The first contribution of this article is to study the combination of the widely used CSD method with a regularization induced by the enhancement PDE acting on the FOD. Since the FOD obtained with CSD consists of sharp angular profiles, it is well-suited as an initial condition for the enhancement PDE, that typically has a smoothing effect on the orientation distributions. The contextual regularization method reduces non-aligned crossings in the FOD, allowing for a better alignment of fibers when tracking is applied on the enhanced FOD. We show that this method is therefore useful to reduce the number of false positive fibers, but mainly to find more true positives in the tractography output. Although in this paper we compare to the classical CSD method, the PDE enhancements can also be applied to extensions of this method [4448].

The second contribution of this article is to introduce the fiber to bundle coherence (FBC) measure. The motivation for this measure is that, especially probabilistic, tracking methods typically produce spurious fibers that should be removed from the tractography. In contrast to the first approach, this method serves as a post-processing tool. For the computation of the FBC we regard the fiber bundle as a set of oriented points, by considering for every fiber point also the local tangent to the fiber. We construct a density using the enhancement PDE with an initial condition that is a sum of superposed δ-distributions at every oriented point in the bundle. The construction of such a density from tracks relates to track density imaging [49] and track orientation density imaging [50], though here the use of the contour enhancement kernels, Fig 2, allows to use a sparse set of fiber tracks. The FBC, a measure for spuriousness of fibers, is computed by efficient integration of this fiber-based density. Fibers that are most spurious according to the FBC can be removed from the tractography, resulting in a better aligned fiber bundle. Complementary to the first method, this FBC measure has the purpose to remove false positives in a tractography.

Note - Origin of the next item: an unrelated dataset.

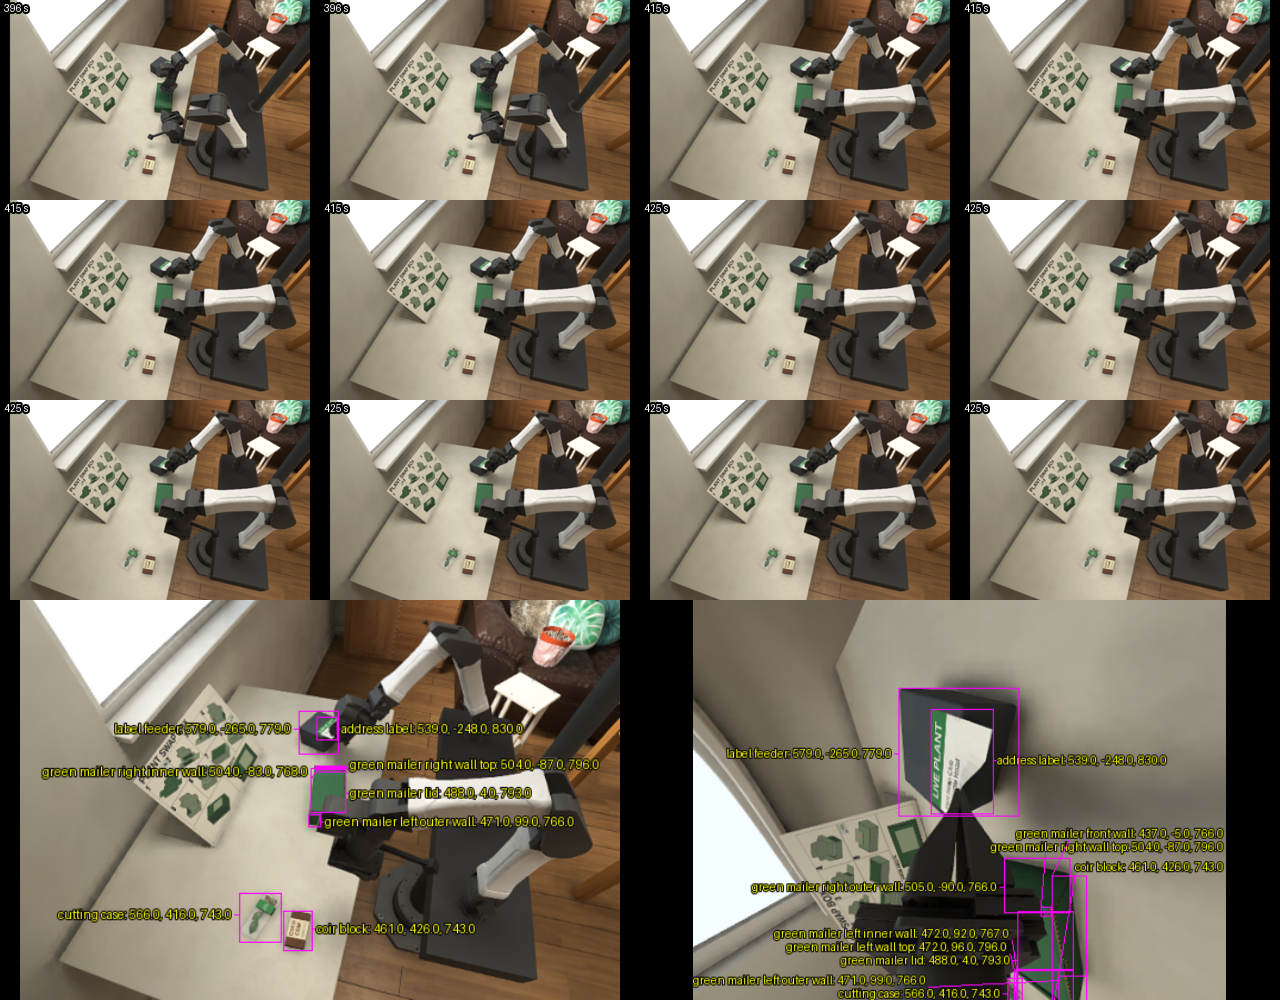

1.2 Structure of the Article

Section 2 covers theory of the individual parts of the pipeline as outlined in Fig 1, consisting of CSD, PDE enhancements, tractography and coherence quantification in Sections 2.1–2.4, respectively. In Section 3 we provide extensive validation of the combination of CSD and PDE enhancements and the FBC, using three experiments:

  1. First we use the Tractometer evaluation system [51, 52] on the ISBI 2013 HARDI reconstruction challenge dataset [53], a digital phantom with known ground truth, to demonstrate how contour enhancement improves both the local FOD reconstruction and the global connectivity of fiber bundles compared to CSD, see Section 3.1.

  2. In Section 3.2 we show on a human DW-MRI dataset, containing different crossing bundles, that CSD combined with enhancements yields an FOD that is more robust with respect to the b-value and the number of gradient directions used in the acquisition. Furthermore, we make a comparison with earlier work involving erosions and nonlinear diffusion of FODs directly applied to a DTI-model [23, 27], that was based on the same data. We show that with our method the glyphs are sharper at the locations where bundles cross.

  3. Finally in Section 3.3, we show an experiment with clinical data in which we reconstruct the optic radiation (OR) to determine the position of the tip of the Meyer’s loop, that is of interest in epilepsy surgery planning [23, 5457]. Accurate estimation of this position is difficult due to the presence of spurious fibers in the reconstruction of the OR. We show that both the FOD enhancement and the FBC measure, see Fig 1, and in particular the combination of the two allow for a more stable determination of the tip of the Meyer’s loop. Here ‘more stable’ means less variation with respect to stochastic realizations in the probabilistic tractography results.

Conclusions and a discussion can be found in Section 4.

2 Methods

In this paper it is assumed that we have HARDI data as input, from which we derive an FOD U that models the orientation of fibers in each voxel, i.e. U : ℝ3 × S 2 → ℝ+. For this we use CSD [6], concisely described in Section 2.1, as it gives sharp angular profiles and is able to distinguish multiple fiber directions within a voxel.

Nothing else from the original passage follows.